In 1980 the U.S. Food and Drug Association approved the use of aspirin to help reduce the risk of stroke after a transient ischemic attack (TIA) - a mini stroke. (For the warning signs of TIA click here.)

The FDA's followed a Canadian study that discovered that aspirin reduced the risk of subsequent TIA by 19 percent and the risk of a second stroke by 31 percent. The study concluded that aspirin was effective in reducing the incidence of threatened stroke.

The most common form of stroke is caused when a blood vessel that supplies the brain with oxygen and nutrients becomes blocked by a blood clot.

There are two types of this clot-induced stroke:

A cerebral thrombosis occurs when a blood clot forms around a blood-vessel deposit (known as a thrombus) in a vessel that serves the brain. When the clot grows too large, it blocks the flow of oxygen and nutrients to the brain, inducing a stroke. This type of stroke is the most common and often occurs in arteries damaged by atherosclerosis.

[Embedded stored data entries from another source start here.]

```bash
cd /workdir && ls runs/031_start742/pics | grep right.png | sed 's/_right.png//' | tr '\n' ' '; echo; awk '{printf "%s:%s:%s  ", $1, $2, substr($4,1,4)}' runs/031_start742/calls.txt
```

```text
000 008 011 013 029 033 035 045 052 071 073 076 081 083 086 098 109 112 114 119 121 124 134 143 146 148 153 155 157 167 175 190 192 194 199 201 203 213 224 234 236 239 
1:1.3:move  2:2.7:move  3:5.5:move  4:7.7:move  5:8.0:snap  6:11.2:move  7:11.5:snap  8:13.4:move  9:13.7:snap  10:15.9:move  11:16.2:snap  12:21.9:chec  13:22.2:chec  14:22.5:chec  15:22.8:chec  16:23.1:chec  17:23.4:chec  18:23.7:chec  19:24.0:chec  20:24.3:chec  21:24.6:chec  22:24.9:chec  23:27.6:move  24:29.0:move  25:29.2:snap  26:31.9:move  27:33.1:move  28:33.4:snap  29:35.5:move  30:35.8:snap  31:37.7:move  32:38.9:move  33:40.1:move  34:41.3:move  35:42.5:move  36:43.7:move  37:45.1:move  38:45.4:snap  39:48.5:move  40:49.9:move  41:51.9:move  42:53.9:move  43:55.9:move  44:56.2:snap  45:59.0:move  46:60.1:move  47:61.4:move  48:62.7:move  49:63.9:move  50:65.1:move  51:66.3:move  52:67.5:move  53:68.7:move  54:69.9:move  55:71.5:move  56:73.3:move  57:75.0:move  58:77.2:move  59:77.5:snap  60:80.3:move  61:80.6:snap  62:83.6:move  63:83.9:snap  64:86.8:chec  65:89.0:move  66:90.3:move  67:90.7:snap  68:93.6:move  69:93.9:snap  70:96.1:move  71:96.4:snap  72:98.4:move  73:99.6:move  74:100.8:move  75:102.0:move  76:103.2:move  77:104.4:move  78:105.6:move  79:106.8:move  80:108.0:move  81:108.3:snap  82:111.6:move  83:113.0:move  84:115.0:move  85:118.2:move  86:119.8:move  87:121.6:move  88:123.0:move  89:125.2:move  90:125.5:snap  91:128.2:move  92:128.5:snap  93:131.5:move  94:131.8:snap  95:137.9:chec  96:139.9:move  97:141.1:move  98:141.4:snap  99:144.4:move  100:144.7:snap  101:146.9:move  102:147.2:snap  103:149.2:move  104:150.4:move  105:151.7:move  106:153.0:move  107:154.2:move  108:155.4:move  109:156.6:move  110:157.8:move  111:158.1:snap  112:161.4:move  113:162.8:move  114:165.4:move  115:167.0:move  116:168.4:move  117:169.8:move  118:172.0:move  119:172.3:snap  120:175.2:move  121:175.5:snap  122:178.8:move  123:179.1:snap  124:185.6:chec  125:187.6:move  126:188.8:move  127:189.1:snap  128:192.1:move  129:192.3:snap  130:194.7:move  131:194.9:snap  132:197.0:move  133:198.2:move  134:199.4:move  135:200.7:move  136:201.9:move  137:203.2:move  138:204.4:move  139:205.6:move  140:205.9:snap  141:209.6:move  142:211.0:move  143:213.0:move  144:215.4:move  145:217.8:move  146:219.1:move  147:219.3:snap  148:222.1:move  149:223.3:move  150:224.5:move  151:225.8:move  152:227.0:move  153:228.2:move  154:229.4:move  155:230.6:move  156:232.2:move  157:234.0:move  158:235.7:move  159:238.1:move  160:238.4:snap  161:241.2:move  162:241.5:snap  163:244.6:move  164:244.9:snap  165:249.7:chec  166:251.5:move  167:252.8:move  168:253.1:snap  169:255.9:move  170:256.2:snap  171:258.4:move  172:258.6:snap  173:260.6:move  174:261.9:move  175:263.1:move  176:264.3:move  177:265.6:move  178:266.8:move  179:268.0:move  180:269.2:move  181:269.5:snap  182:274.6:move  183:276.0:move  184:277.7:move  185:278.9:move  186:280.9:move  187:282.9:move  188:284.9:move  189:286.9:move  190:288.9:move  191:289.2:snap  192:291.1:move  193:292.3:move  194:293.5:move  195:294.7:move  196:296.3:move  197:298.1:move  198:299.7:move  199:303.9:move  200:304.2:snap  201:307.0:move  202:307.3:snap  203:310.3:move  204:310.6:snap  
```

A cerebral embolism occurs when a blood clot forms in the body (known as a embolus), usually in the heart, and travels through the blood stream to the brain. Once in the brain, the blood clot will lodge itself in a smaller blood vessel and block the flow of blood.

Aspirin plays a key role in helping lessen the chances of these two types of stroke from occurring by blocking platelets from producing the prostaglandin thromboxane, which is critical in the clotting action of blood.